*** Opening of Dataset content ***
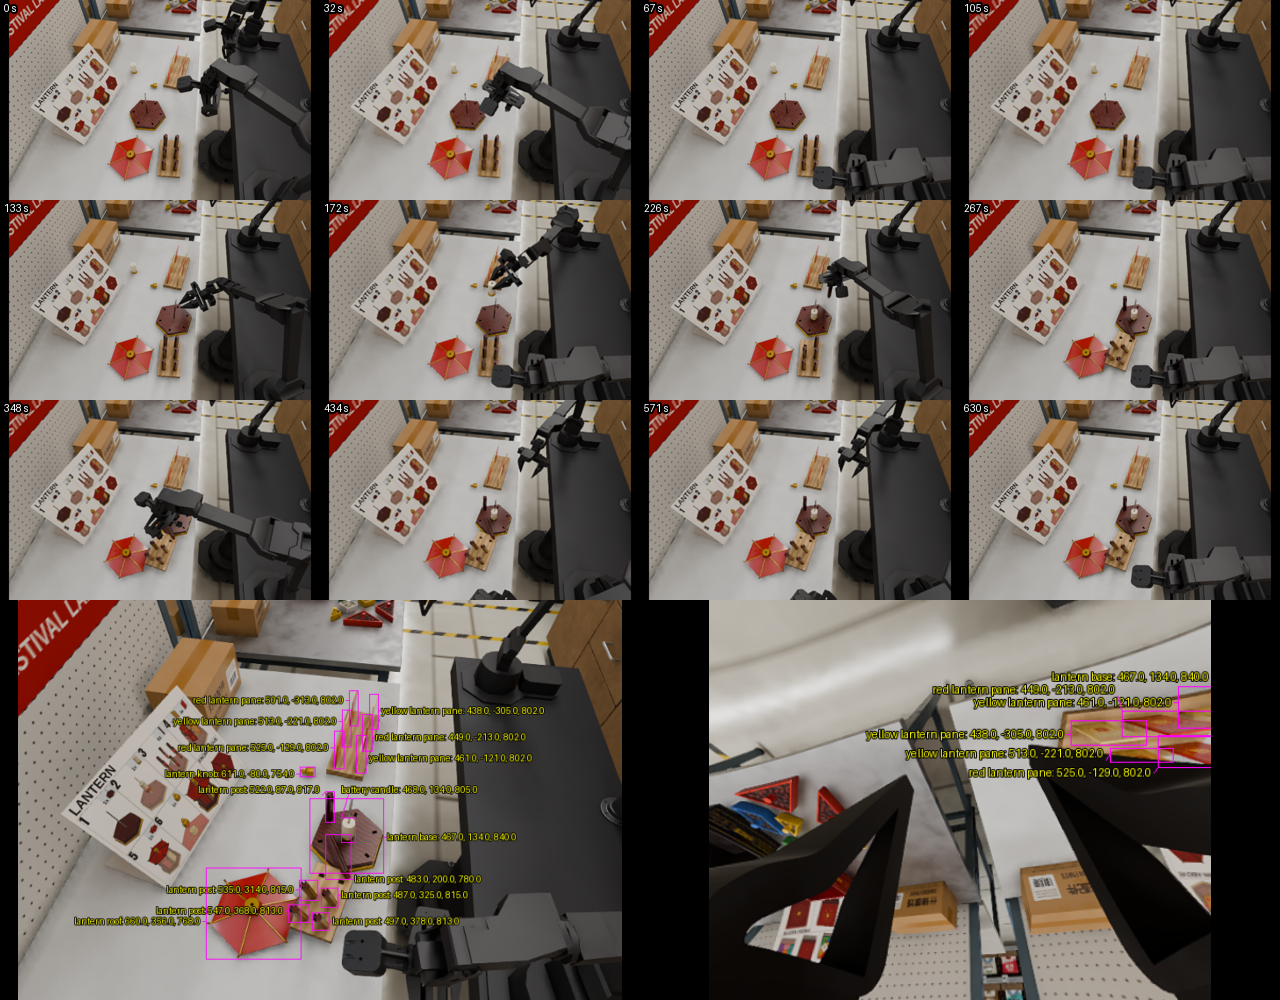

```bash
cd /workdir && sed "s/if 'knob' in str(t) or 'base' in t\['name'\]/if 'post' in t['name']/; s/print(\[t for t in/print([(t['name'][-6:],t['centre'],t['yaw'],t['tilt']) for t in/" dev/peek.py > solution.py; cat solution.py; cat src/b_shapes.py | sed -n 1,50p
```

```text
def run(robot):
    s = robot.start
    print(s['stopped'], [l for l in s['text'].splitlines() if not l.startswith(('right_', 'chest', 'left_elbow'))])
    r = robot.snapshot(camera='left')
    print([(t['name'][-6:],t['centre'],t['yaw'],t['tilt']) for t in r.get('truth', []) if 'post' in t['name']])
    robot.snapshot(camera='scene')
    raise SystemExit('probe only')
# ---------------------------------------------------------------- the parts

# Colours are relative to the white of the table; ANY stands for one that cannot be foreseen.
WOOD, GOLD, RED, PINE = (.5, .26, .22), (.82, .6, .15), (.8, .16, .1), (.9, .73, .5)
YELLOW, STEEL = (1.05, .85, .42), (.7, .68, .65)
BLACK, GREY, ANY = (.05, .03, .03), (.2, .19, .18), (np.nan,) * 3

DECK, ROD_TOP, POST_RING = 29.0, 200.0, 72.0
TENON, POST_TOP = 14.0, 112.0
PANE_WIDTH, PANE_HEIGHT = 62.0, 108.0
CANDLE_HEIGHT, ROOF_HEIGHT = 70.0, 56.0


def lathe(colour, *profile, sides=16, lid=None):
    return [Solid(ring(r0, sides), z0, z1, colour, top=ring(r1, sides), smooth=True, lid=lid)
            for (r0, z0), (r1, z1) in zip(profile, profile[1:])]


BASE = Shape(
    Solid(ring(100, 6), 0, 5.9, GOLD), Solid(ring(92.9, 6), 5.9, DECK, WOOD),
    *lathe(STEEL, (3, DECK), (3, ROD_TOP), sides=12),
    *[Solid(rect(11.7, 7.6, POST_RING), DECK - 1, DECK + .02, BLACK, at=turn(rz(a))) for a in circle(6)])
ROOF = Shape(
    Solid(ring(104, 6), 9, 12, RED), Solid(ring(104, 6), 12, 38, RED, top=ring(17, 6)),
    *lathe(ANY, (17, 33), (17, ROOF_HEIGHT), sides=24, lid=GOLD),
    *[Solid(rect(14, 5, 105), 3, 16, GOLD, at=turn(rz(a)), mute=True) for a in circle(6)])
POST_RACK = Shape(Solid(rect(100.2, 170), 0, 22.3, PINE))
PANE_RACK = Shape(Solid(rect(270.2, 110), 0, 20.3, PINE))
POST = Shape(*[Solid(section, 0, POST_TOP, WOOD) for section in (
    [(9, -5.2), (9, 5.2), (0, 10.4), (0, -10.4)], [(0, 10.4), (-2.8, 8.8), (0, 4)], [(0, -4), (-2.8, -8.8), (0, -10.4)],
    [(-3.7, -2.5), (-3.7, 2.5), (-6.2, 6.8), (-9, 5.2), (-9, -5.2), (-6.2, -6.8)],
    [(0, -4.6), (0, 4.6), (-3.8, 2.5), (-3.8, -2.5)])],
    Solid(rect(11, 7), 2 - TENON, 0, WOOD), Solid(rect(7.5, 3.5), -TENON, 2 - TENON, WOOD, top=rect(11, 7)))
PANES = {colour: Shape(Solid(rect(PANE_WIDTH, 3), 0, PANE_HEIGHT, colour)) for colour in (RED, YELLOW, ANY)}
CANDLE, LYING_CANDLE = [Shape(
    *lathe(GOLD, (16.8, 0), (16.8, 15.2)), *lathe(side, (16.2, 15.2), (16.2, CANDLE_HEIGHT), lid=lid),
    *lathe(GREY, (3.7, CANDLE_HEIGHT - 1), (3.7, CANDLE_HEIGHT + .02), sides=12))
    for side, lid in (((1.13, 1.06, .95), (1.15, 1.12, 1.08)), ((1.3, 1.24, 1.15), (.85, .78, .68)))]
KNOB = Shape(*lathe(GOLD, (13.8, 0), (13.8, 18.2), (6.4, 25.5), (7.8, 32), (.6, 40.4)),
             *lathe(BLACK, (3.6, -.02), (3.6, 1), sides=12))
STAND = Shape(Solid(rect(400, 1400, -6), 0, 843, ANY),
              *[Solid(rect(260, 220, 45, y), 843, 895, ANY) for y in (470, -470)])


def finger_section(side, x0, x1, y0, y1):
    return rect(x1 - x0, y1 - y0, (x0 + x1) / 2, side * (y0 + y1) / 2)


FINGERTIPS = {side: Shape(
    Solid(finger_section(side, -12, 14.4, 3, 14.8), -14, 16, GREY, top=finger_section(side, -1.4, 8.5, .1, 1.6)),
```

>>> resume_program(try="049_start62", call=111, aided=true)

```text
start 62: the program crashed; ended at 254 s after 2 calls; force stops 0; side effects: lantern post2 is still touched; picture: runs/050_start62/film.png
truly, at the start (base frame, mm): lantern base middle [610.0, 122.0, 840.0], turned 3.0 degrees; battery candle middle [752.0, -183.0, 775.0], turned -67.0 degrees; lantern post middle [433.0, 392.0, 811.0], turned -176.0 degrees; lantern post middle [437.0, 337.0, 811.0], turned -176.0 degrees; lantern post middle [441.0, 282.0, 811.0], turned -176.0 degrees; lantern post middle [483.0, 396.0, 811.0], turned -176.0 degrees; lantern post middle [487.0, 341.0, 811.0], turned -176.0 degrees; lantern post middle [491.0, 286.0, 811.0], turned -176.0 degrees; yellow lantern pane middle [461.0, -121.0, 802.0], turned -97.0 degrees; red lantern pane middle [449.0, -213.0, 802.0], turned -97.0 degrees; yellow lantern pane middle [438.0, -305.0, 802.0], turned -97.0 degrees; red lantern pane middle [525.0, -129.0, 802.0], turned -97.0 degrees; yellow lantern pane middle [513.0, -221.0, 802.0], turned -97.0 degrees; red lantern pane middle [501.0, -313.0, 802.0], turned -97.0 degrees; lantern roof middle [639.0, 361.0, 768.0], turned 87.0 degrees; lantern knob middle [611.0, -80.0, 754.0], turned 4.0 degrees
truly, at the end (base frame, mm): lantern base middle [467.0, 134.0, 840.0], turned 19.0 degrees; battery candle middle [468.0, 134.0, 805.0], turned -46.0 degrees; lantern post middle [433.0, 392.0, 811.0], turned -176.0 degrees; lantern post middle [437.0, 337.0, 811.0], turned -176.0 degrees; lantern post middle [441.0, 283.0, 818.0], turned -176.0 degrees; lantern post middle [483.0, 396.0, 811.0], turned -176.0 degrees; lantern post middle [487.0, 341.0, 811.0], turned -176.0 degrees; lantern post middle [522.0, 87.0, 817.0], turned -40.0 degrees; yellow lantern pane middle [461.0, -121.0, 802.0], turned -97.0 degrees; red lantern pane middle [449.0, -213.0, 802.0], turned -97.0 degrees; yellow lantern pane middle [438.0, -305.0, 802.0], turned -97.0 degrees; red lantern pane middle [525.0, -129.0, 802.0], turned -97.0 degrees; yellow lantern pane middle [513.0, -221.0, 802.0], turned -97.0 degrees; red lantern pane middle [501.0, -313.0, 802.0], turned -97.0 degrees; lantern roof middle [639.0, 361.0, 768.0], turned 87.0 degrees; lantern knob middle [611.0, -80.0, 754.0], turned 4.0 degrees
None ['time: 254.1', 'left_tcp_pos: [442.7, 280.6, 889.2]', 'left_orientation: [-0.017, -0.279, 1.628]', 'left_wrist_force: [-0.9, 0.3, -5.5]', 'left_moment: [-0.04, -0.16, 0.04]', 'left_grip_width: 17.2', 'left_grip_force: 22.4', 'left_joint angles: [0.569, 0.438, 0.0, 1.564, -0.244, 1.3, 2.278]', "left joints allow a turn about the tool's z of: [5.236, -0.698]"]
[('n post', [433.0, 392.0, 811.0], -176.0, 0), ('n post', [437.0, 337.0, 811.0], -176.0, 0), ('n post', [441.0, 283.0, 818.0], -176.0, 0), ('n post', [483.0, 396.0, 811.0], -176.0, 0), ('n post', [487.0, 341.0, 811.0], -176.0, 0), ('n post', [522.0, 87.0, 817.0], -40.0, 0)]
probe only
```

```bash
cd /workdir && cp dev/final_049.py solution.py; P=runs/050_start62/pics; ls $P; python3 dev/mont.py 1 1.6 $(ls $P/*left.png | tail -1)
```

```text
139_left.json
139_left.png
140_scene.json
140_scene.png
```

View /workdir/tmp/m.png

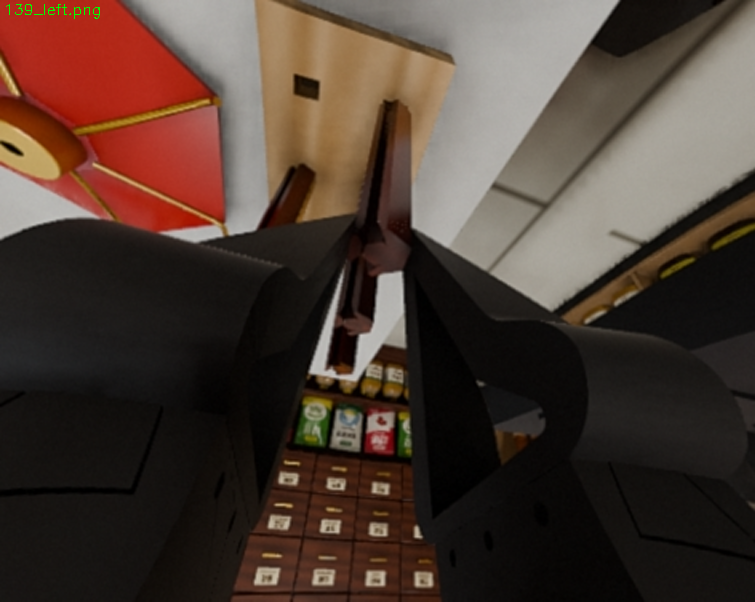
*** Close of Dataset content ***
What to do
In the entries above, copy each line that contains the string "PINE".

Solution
WOOD, GOLD, RED, PINE = (.5, .26, .22), (.82, .6, .15), (.8, .16, .1), (.9, .73, .5)
POST_RACK = Shape(Solid(rect(100.2, 170), 0, 22.3, PINE))
PANE_RACK = Shape(Solid(rect(270.2, 110), 0, 20.3, PINE))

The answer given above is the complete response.